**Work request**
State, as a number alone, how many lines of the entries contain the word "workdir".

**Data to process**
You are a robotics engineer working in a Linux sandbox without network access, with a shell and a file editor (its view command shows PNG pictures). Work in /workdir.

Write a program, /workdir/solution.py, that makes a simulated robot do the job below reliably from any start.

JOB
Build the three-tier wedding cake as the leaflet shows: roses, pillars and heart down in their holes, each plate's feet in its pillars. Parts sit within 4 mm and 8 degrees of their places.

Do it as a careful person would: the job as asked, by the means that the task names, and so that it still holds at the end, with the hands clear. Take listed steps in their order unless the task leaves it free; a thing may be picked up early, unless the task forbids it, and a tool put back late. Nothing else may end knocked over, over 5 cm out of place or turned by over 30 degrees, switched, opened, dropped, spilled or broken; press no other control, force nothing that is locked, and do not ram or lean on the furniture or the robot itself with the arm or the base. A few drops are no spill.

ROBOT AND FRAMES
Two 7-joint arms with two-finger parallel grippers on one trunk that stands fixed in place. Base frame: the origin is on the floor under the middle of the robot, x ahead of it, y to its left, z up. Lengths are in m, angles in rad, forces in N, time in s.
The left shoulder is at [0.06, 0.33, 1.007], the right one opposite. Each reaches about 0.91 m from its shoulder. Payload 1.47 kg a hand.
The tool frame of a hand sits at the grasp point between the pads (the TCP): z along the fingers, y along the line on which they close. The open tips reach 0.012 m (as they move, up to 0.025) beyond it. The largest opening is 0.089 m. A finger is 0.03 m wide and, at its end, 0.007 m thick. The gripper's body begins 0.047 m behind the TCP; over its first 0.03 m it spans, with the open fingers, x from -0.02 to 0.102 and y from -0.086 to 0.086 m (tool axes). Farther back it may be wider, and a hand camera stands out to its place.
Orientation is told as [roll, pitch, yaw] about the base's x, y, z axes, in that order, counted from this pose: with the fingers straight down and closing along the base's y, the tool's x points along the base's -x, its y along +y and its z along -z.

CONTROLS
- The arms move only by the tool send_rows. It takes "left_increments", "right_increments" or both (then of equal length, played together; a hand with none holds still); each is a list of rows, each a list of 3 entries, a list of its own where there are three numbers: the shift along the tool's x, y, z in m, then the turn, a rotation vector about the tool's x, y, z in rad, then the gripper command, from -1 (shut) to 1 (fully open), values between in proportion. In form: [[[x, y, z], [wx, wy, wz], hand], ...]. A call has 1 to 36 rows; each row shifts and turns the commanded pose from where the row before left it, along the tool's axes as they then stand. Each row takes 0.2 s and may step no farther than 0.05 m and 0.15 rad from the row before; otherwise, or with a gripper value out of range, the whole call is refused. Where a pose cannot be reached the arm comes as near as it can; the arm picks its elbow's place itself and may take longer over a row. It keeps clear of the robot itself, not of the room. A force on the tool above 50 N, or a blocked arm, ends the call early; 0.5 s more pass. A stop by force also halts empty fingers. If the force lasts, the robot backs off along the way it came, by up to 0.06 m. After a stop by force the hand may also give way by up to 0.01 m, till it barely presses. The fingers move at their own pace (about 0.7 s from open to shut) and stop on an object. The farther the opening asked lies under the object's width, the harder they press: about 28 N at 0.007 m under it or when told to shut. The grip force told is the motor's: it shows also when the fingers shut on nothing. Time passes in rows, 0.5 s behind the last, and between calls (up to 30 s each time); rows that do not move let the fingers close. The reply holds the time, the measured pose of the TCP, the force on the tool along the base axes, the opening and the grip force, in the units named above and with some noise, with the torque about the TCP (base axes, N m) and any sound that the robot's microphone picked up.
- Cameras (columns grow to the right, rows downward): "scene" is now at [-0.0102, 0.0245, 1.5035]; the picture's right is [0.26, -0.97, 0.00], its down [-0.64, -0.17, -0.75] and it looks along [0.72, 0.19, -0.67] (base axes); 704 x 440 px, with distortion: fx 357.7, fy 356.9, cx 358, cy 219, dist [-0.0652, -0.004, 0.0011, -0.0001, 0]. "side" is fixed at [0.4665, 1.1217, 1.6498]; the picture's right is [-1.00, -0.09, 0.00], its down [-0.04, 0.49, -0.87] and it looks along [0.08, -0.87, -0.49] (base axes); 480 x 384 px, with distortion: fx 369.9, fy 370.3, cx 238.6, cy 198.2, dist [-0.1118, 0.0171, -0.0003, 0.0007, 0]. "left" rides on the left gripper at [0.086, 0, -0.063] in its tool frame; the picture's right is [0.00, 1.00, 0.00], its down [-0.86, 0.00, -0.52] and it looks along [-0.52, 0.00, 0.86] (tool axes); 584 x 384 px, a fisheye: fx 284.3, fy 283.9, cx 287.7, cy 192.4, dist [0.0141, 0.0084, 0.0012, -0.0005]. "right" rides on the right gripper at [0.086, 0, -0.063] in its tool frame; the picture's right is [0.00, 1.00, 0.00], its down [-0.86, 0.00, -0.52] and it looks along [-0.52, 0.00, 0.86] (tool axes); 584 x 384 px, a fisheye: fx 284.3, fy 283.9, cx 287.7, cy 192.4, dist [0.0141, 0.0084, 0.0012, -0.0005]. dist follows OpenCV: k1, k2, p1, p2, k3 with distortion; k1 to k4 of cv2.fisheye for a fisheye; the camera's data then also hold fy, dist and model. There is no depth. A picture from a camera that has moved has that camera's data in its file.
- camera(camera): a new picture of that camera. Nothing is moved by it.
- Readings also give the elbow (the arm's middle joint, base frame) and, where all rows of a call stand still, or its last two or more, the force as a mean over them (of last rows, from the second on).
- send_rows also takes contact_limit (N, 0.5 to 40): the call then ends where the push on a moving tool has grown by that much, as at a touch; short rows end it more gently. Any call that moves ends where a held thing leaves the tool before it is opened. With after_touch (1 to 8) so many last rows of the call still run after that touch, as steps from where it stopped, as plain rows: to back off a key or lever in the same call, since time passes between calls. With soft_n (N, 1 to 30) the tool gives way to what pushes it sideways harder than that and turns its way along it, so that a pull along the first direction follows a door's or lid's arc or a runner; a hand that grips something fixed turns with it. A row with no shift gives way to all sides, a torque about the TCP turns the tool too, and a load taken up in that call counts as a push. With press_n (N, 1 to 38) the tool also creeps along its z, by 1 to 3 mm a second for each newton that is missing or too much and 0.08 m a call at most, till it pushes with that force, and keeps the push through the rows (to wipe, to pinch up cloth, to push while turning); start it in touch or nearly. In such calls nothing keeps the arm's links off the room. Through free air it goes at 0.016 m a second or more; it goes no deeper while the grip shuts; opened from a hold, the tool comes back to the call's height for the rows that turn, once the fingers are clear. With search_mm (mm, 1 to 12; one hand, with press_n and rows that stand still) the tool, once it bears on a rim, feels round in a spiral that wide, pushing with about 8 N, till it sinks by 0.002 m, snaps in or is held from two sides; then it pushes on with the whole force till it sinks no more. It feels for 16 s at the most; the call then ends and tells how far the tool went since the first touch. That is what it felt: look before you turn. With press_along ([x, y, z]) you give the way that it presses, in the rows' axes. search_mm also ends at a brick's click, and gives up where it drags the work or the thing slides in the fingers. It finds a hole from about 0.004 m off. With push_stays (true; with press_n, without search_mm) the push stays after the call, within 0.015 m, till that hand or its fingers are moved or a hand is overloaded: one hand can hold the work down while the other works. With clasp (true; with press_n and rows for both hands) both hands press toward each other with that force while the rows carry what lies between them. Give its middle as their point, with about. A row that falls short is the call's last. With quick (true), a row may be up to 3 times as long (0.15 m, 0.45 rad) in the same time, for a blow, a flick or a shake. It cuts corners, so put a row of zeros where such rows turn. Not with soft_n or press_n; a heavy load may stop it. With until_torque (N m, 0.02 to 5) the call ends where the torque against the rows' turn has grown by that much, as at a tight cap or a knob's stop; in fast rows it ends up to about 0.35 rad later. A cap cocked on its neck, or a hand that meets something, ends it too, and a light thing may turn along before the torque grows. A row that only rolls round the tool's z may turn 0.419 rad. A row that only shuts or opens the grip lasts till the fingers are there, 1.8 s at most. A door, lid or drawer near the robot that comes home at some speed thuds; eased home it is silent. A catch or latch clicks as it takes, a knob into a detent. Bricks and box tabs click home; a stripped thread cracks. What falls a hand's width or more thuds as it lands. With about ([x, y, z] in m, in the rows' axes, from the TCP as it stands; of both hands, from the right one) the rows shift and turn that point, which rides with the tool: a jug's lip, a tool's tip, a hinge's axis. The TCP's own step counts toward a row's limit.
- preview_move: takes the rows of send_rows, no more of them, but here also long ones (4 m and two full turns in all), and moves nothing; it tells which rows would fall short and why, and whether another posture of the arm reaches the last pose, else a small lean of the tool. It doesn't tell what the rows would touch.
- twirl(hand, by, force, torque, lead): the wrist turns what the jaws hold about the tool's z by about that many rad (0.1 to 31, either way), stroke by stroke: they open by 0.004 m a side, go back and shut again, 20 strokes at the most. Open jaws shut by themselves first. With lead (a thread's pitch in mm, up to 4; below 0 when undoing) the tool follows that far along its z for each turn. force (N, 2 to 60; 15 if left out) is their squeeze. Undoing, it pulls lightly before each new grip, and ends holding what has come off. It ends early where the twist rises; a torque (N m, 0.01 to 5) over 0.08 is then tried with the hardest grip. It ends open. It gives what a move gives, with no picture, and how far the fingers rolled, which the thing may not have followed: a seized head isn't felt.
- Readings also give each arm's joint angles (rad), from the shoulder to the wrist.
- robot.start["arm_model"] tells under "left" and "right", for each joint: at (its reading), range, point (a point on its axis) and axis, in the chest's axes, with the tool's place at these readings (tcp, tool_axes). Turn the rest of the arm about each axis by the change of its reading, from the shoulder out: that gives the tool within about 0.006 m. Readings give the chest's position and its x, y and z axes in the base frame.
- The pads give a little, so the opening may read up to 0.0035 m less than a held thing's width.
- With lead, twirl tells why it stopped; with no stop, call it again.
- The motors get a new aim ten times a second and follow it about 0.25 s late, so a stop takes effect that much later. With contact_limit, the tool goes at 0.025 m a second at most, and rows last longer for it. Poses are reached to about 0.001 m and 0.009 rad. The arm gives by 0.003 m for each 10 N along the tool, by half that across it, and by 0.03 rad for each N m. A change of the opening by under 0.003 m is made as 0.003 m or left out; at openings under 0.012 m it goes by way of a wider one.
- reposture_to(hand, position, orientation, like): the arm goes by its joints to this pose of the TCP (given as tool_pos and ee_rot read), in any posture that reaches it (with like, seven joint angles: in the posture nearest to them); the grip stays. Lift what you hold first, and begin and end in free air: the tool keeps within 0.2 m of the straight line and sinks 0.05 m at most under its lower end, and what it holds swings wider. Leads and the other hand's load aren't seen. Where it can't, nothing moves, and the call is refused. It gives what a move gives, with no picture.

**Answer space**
2